Might it not be time to “call the Dean” about taxing only upon realization? Camp’s proposal—though it applies only to derivatives—is a strong prod to pick up the phone.

Proponents of the lock-in argument offer two main reasons to take the realization advantage as given. Camp’s proposal implicitly challenges both.

First, they say it’s just too hard to determine the market value of investments at year-end. That argument has always been suspect when it comes to publicly-traded securities for which prices are readily available with the click of a mouse.

But Camp now calls for marking to market derivatives whose underlying asset values are neither widely published nor even publicly traded. A derivative is merely a financial instrument, like an option or forward contract, whose value is tied to some underlying asset. One has to wonder: If it’s feasible to value the derivative, how can it not be feasible to value the underlying asset to which the derivative’s price is linked?

Second, proponents of the lock-in argument raise the specter of inconsistent treatment across assets. Sure, they say, some assets, like publicly traded stock, are easily valued and can be precisely marked-to-market. But others, like uniquely situated land, cannot be. Won’t that distort investment decisions and open up tax arbitrage opportunities?

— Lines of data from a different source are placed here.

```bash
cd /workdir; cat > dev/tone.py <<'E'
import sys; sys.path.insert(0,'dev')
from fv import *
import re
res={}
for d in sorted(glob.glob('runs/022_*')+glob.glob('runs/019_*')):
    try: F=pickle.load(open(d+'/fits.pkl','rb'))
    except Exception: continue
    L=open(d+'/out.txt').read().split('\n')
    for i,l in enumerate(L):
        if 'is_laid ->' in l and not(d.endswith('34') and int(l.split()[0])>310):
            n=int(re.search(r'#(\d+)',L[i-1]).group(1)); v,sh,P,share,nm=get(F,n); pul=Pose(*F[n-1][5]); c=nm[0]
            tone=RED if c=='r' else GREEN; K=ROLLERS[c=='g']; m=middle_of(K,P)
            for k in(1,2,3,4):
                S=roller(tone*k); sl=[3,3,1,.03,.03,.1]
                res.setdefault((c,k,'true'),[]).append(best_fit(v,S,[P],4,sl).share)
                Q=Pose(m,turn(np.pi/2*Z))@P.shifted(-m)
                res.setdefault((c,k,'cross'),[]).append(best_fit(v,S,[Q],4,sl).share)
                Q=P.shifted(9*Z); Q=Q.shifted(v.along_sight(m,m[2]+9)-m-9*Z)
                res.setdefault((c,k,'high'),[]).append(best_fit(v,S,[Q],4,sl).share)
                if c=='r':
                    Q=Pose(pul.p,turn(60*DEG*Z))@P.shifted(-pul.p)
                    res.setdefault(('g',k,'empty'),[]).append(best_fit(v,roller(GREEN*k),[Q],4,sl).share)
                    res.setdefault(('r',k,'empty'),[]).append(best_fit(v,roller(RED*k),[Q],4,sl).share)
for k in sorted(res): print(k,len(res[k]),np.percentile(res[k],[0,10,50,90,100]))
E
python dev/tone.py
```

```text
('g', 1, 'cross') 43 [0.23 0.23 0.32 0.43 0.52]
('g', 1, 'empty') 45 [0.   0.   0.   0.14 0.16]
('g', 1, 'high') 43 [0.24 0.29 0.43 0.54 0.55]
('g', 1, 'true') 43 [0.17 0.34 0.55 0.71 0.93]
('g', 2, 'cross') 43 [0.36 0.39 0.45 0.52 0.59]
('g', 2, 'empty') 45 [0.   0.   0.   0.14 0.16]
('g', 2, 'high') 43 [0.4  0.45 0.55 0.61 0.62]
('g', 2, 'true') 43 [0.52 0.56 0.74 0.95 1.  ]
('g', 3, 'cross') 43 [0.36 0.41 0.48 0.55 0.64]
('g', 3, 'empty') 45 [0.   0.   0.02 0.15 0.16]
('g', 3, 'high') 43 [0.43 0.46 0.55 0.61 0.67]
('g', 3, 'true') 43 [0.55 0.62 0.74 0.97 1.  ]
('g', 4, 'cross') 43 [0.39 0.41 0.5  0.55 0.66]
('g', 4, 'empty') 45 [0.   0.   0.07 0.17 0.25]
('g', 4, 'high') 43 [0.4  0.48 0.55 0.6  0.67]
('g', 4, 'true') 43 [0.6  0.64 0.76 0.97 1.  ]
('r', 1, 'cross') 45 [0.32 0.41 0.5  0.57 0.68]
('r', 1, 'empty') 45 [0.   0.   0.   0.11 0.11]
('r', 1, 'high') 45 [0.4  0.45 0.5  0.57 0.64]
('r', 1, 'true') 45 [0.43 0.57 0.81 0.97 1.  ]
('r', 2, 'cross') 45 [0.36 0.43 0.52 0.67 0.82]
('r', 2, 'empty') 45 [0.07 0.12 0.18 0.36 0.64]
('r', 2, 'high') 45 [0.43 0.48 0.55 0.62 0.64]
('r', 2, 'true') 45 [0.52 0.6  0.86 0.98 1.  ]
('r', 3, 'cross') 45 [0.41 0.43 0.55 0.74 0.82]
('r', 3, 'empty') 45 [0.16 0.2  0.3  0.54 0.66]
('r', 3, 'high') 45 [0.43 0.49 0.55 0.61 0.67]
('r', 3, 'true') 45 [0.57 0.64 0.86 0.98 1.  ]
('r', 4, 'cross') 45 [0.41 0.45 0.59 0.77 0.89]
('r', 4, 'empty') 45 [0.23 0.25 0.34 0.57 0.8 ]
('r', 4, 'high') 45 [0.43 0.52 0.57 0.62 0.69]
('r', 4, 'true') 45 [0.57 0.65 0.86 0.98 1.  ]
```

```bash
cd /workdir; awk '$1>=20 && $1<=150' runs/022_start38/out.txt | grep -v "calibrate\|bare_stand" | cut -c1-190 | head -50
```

In the context of a tax code full of partway measures, this too has always been a dubious argument. But it is even more suspect in light of Camp’s proposal.

He’d mark-to-market most derivatives but none of the assets from which they are derived. If disparate tax treatment distorts investment decisions between land and stock, would it not distort investment decisions between derivatives and their underlying assets? If tax arbitrage is a danger between stock and land, surely it is a danger between a derivative and its underlying assets. The arbitrage seems readymade.

Camp’s proposal is more than food for thought regarding derivatives. It’s a four-course meal for fundamentally rethinking how we tax investment gains.